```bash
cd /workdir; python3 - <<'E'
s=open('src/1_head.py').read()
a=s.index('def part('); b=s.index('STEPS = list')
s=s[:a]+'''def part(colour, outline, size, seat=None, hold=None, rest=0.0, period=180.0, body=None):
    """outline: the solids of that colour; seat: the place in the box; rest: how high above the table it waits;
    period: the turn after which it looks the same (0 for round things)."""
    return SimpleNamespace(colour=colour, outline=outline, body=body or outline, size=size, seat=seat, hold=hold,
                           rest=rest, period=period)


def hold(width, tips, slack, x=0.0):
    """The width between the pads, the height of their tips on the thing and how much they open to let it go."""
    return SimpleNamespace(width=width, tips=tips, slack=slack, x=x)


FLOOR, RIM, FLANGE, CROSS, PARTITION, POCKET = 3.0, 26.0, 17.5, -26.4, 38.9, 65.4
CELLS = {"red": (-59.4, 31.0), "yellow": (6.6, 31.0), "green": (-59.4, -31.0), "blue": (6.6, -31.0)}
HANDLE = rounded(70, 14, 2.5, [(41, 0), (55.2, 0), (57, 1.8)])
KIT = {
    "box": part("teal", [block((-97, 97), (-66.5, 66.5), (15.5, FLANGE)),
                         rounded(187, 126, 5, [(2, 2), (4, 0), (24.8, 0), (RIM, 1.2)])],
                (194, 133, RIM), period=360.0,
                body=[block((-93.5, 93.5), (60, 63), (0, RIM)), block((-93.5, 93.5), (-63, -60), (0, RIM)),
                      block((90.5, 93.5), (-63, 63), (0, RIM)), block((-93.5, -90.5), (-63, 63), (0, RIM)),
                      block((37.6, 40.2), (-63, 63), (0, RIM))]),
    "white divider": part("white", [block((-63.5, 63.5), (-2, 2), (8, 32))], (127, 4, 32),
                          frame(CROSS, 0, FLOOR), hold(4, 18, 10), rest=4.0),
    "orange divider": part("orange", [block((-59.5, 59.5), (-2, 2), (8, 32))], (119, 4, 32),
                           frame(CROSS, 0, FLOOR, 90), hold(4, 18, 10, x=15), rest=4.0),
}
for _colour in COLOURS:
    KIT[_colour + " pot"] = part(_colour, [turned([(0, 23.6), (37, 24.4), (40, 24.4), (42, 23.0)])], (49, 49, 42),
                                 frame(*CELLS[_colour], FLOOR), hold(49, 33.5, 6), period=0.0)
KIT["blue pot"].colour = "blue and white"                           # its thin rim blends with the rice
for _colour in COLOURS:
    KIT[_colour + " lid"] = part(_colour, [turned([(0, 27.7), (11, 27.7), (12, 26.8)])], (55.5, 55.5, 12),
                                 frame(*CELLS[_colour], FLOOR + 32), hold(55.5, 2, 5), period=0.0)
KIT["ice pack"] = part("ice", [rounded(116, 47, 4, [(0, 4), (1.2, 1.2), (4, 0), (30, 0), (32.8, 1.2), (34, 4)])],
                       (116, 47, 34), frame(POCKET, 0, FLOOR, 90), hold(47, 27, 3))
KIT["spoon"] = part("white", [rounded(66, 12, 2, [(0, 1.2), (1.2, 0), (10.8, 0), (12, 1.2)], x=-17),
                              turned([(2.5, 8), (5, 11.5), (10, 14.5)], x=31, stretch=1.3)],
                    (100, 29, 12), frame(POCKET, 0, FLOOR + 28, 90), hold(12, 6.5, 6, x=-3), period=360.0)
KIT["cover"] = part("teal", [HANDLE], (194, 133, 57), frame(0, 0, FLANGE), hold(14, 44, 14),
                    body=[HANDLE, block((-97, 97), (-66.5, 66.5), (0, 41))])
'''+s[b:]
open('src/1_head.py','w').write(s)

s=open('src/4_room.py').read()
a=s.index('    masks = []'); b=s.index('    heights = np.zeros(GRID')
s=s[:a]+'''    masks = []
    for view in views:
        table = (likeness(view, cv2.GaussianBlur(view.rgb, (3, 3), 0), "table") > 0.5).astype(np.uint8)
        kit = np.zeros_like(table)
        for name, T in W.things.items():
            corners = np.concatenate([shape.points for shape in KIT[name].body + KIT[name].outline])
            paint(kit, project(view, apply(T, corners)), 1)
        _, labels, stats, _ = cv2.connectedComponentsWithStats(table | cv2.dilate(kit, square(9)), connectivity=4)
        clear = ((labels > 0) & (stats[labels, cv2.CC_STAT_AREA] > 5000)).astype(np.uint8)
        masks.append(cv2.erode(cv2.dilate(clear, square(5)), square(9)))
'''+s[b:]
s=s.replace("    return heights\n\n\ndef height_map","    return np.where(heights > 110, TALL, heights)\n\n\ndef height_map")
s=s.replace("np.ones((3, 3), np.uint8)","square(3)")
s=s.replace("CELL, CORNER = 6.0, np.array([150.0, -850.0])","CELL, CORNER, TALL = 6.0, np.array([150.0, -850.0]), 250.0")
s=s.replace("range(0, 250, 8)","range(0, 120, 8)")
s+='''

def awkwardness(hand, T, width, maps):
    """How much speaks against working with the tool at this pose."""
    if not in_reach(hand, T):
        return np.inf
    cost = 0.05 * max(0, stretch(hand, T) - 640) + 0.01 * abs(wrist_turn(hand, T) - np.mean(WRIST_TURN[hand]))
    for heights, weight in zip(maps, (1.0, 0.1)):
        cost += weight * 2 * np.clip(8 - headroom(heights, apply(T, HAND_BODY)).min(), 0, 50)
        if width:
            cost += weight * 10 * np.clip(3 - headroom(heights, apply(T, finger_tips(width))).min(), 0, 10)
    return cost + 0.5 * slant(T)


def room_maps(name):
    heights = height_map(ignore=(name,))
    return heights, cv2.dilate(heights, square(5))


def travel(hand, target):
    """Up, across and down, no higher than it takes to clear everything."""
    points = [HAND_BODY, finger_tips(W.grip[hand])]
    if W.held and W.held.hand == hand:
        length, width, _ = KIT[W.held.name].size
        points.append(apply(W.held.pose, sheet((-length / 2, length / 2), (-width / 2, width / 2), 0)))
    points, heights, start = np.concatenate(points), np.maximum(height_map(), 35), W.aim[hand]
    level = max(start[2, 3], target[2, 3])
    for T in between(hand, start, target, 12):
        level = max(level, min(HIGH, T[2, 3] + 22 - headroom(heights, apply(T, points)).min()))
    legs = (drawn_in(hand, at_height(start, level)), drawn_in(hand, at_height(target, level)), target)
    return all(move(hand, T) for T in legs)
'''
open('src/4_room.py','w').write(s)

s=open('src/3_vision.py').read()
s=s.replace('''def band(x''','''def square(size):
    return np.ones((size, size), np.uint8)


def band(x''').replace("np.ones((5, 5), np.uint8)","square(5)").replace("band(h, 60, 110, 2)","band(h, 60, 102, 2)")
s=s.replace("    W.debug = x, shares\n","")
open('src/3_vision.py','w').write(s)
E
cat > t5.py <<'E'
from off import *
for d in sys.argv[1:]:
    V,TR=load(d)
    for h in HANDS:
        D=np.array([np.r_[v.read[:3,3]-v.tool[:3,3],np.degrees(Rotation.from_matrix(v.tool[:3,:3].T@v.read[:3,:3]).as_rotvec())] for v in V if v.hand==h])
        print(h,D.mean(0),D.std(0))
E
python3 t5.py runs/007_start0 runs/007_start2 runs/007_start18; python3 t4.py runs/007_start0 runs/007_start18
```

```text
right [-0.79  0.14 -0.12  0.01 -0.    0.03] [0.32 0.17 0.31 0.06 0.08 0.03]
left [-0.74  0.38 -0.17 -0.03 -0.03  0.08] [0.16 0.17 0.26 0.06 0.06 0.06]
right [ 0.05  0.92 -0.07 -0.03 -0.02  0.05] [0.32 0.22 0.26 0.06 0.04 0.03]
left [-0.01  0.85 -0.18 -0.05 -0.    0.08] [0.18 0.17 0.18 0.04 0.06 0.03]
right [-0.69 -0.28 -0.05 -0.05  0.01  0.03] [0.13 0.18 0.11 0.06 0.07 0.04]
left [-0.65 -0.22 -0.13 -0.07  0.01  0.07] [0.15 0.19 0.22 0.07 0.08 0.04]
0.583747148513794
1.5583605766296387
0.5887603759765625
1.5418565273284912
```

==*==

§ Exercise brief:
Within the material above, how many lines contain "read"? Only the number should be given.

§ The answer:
4